No, wait. Pack a basket,
Enough for a picnic.
To hell with it all.
Should we walk?
Should we drive?
Would we feel more alive
To set off in directions
Completely unknown?
Do we seek out a place where
The clock stops at midday
With nary a worry about
Getting back home?
We enjoy our repast
From the first to the last
As frivolous time slips slowly away.
And the treasures we found,
Both sweet and profound.
Pack a lunch.
Have a picnic.
Savor the day.
January 22, 2023
Another Day
Woke up,
Got up, business done.
Ready for another day.
Brush away the overnight
And damn the light
And the mirrors display.
And though I know
I look a fright
With bedroom hair
And droopy stare,
I fake a smile and stumble to
The kitchen in my underwear.
Coffee on.
Pills to take.
Fill a cup of each.
Socks and shoes,
A little news and
Step into the breach.
What grand adventures do await
To carry me away?
Tis grace that’s granted me
The sunrise of
Another day.
January 21, 2023
Young and Foolish
I would never have guessed that
Getting old would come so soon.
Wasn’t it just yesterday that
High School hijinks were the rule?
So clear in fond reflection are
Those carefree days of Brigadoon.
They sparkle in my memory as
A brightly polished jewel.
And you, my friend, cannot deny
The mischief of our genesis.
We were so young and foolish,
Never counting danger’s cost.
No dare of double-dog did we
Let pass without remiss.
Head over backside we would tumble
Once the gauntlet had been tossed.
Looking back and looking forward,
Reckless youth and
Feckless folly.
Lessons learned from dangers spurned
Spared our youth from melancholy.
The what and how, the then, the now
Defined our destiny.
That we survived and somehow thrived
Is still an utter mystery.
January 20, 2023
Maybe a Miracle
Whatever happened to
That side-fund we had saved
For rainy days?
Oh yes, repairs were necessary.
Bid goodbye to that outlay.
But didn’t I work extra hours
And resolve to change my ways?
Oh, yes, the medicines were costly.
There were doctor bills to pay.
The rent is due.
Utilities are soaring through the roof.
Excuses flow til I don’t know
A falsehood from the truth.
Friends are mute or
Resolute they cannot lend a note.
They seem to be in
The same sea
If not in the same boat.
No doubt these miseries will pass.
Alas, we’ll see it through.
Maybe the gods will smile
And send a miracle…
Or two.
January 19, 2023
I’ve Changed My Mind
Restless to change the ho-hum of my life.
Bored with the humdrum/doldrums that’s
Plagued for so long.
Spoke up to issue fair warning
To any who might try to add to my strife.

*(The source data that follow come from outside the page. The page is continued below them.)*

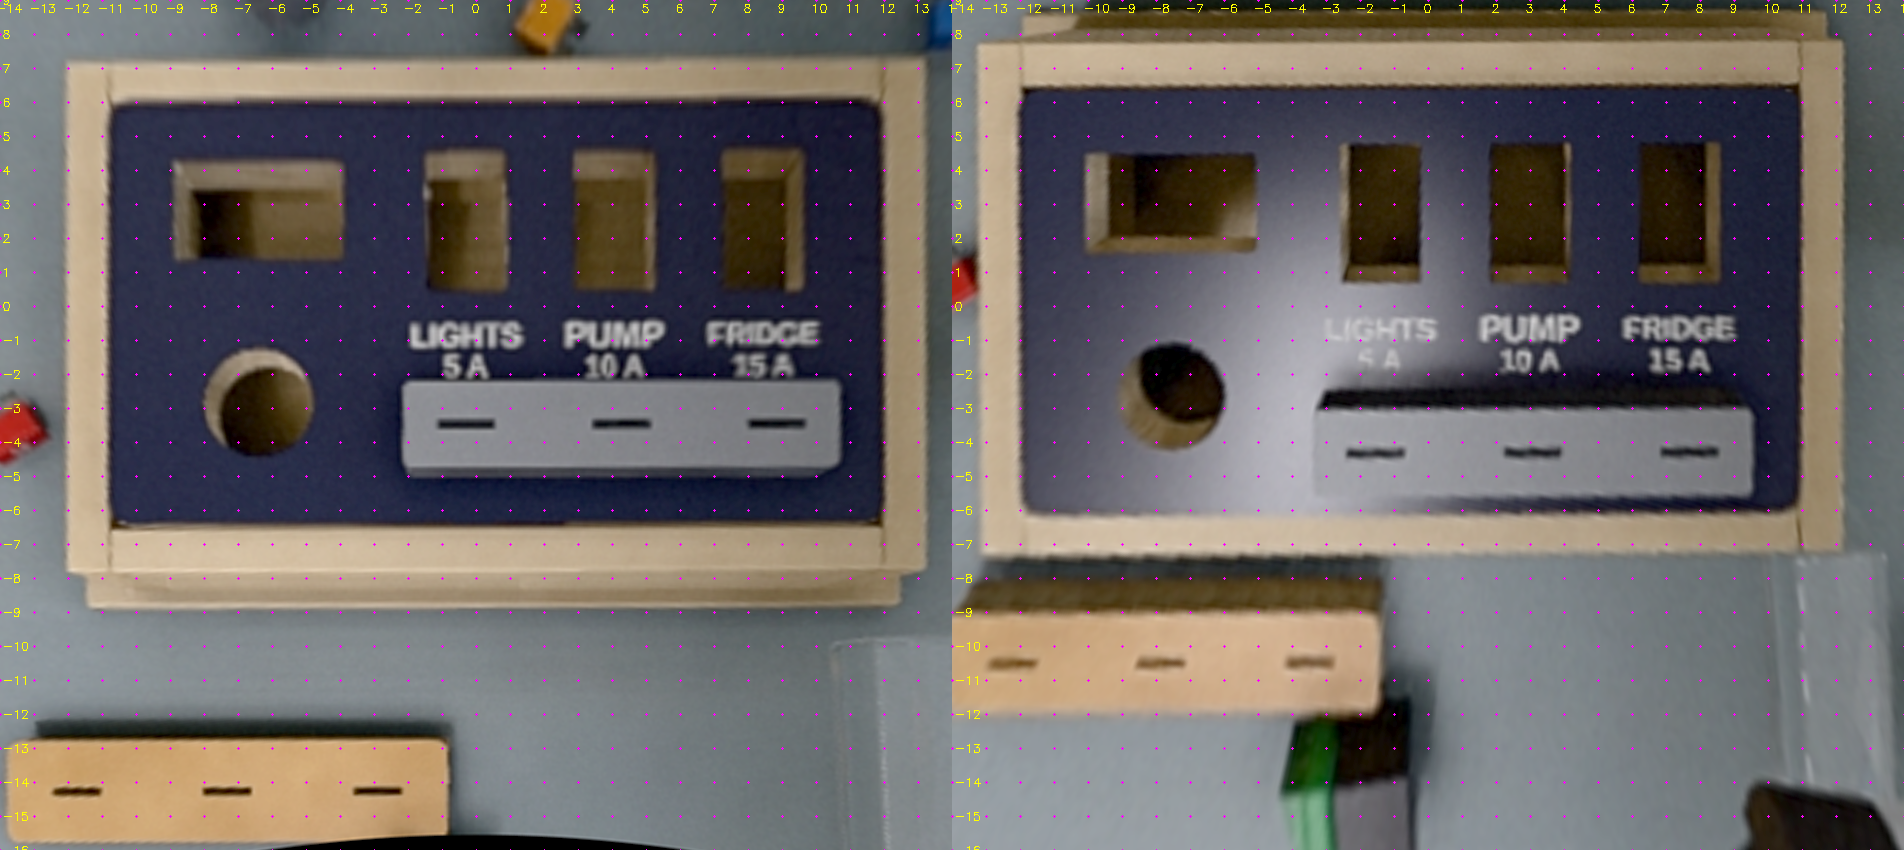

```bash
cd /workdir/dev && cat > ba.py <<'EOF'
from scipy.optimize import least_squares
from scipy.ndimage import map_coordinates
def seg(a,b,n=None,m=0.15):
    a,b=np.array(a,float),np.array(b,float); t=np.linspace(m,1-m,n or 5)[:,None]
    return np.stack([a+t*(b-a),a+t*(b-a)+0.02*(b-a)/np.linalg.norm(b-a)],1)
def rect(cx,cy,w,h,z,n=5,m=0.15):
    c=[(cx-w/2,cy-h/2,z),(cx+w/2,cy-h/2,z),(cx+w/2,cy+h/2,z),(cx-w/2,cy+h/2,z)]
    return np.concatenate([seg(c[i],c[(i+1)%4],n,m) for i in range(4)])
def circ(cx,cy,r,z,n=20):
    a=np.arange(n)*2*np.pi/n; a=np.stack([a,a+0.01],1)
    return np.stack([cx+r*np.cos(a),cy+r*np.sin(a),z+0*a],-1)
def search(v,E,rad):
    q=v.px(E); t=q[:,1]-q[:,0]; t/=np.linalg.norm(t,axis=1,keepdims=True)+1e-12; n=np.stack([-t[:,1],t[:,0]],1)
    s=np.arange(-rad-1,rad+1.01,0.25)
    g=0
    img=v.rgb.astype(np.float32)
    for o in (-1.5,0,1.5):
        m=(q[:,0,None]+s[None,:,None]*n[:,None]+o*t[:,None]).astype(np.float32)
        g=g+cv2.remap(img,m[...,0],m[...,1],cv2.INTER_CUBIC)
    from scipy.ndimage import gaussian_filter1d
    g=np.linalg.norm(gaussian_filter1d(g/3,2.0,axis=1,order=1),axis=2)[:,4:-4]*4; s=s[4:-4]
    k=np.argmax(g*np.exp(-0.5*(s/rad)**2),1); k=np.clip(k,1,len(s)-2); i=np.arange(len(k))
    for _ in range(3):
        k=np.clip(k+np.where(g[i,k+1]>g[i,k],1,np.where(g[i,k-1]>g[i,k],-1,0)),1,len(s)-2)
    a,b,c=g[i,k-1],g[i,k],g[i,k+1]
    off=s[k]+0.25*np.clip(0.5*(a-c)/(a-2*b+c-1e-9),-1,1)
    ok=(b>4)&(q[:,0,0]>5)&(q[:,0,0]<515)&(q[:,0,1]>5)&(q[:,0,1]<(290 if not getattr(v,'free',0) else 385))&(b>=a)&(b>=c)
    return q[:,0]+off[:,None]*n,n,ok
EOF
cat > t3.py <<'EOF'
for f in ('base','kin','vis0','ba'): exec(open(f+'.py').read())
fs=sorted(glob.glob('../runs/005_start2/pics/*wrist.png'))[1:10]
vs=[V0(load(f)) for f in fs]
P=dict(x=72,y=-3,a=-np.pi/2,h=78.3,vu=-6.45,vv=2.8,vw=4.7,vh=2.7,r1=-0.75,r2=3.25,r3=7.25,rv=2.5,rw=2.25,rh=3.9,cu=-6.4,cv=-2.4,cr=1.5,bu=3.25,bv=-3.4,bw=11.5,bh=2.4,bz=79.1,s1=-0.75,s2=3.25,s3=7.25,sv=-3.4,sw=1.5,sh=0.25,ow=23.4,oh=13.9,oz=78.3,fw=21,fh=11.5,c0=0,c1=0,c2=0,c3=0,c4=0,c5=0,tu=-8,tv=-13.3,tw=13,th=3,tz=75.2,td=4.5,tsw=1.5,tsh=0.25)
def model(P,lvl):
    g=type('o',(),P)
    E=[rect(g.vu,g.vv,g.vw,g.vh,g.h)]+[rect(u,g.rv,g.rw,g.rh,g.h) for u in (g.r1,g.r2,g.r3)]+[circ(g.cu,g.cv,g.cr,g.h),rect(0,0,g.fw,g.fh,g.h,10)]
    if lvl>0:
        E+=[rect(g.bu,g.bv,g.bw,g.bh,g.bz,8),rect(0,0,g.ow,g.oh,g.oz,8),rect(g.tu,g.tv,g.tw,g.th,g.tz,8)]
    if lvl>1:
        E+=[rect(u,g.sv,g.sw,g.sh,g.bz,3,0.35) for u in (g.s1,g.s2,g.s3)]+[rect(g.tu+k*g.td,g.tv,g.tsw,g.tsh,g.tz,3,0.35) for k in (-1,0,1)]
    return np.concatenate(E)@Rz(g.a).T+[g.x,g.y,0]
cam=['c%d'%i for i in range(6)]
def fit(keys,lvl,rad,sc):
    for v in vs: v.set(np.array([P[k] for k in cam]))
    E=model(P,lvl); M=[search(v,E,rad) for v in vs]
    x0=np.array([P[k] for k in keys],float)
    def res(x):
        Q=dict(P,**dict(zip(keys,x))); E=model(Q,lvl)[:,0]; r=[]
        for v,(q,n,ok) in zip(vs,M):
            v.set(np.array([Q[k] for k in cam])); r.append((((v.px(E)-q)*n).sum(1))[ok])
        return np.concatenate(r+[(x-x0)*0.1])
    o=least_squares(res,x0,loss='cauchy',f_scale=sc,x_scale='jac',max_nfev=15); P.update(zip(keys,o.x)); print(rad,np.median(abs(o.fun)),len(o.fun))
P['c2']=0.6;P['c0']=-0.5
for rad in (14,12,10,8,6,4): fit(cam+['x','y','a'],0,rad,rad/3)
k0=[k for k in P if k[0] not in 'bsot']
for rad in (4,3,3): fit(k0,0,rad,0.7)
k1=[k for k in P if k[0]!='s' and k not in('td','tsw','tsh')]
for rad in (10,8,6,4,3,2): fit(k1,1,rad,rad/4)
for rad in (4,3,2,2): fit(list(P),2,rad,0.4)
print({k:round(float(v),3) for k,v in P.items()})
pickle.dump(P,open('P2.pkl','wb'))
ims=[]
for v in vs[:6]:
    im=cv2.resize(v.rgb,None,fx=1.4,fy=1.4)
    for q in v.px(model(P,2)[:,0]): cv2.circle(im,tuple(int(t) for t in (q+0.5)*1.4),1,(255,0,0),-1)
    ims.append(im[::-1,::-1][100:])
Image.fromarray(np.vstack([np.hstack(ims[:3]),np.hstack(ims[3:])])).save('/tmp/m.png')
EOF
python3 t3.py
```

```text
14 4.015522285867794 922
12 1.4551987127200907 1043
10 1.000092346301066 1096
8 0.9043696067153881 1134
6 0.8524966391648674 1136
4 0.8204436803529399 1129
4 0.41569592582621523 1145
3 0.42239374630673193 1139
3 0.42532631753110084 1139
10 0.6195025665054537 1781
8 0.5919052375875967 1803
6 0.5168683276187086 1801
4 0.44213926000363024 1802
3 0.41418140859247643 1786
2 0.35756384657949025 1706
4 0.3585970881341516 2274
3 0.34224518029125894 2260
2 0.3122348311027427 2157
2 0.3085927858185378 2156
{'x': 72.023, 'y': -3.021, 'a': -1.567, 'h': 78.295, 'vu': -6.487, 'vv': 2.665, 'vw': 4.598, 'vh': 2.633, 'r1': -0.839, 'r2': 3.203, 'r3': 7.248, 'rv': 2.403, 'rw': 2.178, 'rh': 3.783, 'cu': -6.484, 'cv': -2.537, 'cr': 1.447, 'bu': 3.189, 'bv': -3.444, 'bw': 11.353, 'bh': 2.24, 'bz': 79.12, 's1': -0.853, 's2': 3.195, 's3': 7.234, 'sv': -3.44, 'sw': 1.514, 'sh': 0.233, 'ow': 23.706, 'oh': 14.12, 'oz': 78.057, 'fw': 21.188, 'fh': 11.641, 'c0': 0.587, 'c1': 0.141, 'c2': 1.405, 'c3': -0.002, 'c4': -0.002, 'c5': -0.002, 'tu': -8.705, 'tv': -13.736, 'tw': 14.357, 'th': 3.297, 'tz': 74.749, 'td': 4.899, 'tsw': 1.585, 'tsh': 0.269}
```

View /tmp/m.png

Nothing and no one allowed to
Silence my song.
Yesterday’s sorrows are still there,
A constant companion wherever I go.
A badge I wear pinned to my heart
Next to your memory.
And all my tomorrows are threadbare,
Fallow, unchanged, unintended to grow.
Day after day after
Long lonely day
Yesterday is all I can see.
But you wouldn’t want me to
Carry that burden,
Living my life in a haze. So,
I woke up this morning and
I’ve changed my mind
To start living the rest of my days.